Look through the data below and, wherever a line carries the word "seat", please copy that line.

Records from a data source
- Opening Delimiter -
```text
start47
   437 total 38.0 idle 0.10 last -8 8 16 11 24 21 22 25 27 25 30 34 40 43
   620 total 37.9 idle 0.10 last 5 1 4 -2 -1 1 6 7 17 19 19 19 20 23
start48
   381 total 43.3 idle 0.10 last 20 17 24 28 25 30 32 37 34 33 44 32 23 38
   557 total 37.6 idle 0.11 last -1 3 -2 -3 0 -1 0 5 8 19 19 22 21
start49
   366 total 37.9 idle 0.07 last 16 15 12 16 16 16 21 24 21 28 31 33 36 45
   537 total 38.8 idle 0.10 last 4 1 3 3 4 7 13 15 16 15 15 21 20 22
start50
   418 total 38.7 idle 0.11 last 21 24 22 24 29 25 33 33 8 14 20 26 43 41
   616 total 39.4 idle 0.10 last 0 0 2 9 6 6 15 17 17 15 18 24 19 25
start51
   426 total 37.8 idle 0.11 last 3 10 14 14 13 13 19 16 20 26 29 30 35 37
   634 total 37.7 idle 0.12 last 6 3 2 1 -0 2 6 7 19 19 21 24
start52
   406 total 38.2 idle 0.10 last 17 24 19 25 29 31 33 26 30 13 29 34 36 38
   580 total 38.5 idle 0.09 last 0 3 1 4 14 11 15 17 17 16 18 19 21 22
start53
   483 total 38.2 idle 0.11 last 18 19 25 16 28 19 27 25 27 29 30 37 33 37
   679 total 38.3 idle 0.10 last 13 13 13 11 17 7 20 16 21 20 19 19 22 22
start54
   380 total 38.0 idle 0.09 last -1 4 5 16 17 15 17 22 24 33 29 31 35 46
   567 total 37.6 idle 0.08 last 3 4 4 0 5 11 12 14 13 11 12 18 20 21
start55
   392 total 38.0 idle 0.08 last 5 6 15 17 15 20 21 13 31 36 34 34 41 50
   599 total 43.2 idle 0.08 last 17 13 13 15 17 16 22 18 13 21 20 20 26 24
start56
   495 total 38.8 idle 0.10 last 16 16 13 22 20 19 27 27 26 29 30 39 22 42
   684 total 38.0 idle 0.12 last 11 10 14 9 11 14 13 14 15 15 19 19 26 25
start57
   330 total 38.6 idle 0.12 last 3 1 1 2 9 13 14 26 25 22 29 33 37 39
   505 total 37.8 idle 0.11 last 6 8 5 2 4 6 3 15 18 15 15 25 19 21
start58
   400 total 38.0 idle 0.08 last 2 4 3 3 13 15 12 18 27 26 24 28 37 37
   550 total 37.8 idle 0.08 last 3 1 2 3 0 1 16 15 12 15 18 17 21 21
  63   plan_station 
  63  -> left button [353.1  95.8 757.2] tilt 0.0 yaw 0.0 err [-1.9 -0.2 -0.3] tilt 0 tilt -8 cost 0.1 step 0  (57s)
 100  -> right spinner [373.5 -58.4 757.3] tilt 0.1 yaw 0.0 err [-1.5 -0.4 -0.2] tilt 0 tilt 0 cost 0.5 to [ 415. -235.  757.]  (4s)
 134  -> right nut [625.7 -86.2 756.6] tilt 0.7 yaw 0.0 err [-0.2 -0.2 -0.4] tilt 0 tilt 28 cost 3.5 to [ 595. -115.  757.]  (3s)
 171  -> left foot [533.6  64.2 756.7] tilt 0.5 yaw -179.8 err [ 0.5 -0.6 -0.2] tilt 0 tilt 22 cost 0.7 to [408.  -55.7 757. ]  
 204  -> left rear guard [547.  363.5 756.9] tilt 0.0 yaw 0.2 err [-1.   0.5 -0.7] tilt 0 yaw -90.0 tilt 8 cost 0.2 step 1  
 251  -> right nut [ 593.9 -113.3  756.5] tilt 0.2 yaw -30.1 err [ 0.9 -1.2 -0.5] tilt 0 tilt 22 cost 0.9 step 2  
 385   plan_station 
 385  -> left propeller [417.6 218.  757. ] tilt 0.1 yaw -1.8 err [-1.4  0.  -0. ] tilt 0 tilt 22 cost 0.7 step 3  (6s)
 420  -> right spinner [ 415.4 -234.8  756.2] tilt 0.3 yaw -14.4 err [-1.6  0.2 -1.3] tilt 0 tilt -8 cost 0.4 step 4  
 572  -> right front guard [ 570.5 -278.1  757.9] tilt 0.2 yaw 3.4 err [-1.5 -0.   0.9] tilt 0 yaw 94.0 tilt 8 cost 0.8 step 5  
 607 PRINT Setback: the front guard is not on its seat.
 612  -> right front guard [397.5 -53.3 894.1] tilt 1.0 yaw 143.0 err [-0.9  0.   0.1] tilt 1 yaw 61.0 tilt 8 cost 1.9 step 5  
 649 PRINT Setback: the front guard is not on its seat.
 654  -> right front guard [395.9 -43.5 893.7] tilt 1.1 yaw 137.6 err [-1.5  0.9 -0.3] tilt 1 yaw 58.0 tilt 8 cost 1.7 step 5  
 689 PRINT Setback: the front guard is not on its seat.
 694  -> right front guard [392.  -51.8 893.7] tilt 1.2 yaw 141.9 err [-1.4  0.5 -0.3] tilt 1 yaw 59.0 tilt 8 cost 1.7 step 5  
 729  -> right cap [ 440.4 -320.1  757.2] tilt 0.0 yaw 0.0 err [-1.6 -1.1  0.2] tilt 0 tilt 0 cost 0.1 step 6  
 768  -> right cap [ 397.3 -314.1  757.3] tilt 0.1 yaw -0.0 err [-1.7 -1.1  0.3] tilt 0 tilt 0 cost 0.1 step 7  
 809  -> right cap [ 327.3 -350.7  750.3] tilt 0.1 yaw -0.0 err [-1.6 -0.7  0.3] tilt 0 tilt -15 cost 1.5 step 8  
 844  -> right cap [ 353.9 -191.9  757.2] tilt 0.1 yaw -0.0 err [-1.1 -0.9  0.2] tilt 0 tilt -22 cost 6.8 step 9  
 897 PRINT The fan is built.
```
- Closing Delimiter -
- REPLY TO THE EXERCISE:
 607 PRINT Setback: the front guard is not on its seat.
 649 PRINT Setback: the front guard is not on its seat.
 689 PRINT Setback: the front guard is not on its seat.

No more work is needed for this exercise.